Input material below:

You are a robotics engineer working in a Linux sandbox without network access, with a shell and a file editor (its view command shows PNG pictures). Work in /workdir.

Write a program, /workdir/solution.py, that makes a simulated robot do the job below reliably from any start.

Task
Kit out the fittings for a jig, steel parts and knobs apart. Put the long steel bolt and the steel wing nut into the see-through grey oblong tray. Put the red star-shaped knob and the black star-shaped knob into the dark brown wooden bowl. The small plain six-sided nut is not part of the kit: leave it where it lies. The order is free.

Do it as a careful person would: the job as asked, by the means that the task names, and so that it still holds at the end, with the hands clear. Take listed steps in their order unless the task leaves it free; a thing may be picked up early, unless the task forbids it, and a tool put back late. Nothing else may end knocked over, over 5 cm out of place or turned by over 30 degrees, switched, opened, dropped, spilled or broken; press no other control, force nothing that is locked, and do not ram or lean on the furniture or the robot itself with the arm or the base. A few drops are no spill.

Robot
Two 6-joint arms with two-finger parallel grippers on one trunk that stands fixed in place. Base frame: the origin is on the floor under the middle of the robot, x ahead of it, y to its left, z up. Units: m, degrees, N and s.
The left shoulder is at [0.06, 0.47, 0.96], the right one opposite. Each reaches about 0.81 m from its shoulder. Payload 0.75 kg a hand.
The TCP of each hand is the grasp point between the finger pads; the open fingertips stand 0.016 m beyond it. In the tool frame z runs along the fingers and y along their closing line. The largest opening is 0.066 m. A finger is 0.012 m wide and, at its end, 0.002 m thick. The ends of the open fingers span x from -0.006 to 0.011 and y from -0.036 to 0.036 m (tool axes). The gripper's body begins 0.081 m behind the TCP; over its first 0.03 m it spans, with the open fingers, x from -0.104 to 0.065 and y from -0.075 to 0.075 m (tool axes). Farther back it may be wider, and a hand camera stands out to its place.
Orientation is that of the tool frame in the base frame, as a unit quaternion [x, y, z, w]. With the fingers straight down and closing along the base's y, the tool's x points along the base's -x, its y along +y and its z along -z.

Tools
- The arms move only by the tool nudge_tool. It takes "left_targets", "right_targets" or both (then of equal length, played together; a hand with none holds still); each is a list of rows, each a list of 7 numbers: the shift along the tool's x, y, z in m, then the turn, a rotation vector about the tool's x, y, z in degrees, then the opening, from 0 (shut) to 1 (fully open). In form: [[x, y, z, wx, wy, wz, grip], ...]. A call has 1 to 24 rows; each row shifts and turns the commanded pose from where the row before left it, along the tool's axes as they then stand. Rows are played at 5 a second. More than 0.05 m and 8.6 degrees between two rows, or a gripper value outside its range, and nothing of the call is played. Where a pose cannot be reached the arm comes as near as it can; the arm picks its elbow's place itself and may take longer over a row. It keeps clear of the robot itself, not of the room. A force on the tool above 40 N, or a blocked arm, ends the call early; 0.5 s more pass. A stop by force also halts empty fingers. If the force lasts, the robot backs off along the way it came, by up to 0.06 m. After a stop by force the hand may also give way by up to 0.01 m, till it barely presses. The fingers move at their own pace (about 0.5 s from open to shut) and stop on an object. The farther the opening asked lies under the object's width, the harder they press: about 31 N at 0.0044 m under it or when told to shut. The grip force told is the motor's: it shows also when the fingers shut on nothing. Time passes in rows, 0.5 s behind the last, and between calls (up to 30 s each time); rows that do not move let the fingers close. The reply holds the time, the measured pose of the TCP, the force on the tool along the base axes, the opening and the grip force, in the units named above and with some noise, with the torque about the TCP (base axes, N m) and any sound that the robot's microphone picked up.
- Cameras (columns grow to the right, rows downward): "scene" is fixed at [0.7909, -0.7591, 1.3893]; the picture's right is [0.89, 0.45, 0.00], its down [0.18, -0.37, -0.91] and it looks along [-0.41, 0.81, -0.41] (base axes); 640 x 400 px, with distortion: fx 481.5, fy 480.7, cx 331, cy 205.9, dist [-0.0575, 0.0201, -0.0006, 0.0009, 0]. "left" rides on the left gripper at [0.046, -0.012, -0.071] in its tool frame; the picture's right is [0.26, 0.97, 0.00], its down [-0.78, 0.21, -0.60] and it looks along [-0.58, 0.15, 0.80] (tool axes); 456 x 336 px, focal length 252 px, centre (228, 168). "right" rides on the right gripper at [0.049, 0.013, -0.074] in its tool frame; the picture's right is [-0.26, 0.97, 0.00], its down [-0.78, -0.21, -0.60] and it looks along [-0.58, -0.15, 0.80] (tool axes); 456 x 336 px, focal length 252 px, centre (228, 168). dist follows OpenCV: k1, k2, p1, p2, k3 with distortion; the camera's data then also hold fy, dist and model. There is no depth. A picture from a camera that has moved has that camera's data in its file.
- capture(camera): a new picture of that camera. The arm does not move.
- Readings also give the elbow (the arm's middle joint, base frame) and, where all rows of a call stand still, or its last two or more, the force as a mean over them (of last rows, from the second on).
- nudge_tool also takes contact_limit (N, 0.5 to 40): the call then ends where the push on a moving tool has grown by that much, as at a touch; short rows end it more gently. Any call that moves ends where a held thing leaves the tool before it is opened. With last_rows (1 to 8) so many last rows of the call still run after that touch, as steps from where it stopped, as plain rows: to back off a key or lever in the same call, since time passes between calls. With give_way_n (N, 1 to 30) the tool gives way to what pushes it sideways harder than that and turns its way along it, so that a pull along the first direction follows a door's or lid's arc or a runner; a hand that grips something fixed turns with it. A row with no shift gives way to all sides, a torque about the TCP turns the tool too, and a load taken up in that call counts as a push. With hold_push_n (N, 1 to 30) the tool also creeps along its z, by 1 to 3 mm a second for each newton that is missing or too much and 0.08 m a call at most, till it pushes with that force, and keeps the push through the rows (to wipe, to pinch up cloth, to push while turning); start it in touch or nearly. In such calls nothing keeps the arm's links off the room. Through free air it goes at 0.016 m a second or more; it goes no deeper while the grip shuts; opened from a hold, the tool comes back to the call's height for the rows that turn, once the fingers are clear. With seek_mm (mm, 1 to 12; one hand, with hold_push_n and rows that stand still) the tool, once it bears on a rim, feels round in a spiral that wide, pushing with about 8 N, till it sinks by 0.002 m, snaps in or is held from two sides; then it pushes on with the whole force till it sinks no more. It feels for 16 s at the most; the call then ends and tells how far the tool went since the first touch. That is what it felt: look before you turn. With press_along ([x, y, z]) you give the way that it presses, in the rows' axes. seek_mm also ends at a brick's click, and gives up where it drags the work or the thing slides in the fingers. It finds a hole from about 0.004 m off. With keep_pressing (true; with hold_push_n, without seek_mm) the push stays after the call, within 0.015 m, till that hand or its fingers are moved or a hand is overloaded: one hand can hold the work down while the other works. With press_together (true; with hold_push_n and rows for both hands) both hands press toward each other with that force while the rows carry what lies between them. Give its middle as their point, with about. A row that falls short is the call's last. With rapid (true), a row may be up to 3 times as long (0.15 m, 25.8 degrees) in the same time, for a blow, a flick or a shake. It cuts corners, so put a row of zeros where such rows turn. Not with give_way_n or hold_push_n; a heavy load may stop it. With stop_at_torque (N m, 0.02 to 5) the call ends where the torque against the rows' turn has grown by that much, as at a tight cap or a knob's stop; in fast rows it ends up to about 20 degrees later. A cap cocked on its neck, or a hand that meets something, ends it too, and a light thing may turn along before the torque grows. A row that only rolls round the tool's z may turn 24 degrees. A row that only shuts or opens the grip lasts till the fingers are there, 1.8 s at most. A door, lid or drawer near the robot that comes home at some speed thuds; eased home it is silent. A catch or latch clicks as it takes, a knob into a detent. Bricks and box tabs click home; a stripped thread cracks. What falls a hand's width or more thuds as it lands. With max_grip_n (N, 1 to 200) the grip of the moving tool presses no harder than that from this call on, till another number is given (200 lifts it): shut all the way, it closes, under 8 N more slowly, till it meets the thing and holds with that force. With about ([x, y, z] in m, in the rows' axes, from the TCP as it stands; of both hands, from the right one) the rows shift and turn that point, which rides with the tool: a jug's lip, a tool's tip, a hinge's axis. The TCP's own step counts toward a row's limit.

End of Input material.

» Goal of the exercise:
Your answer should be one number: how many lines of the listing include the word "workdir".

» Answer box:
2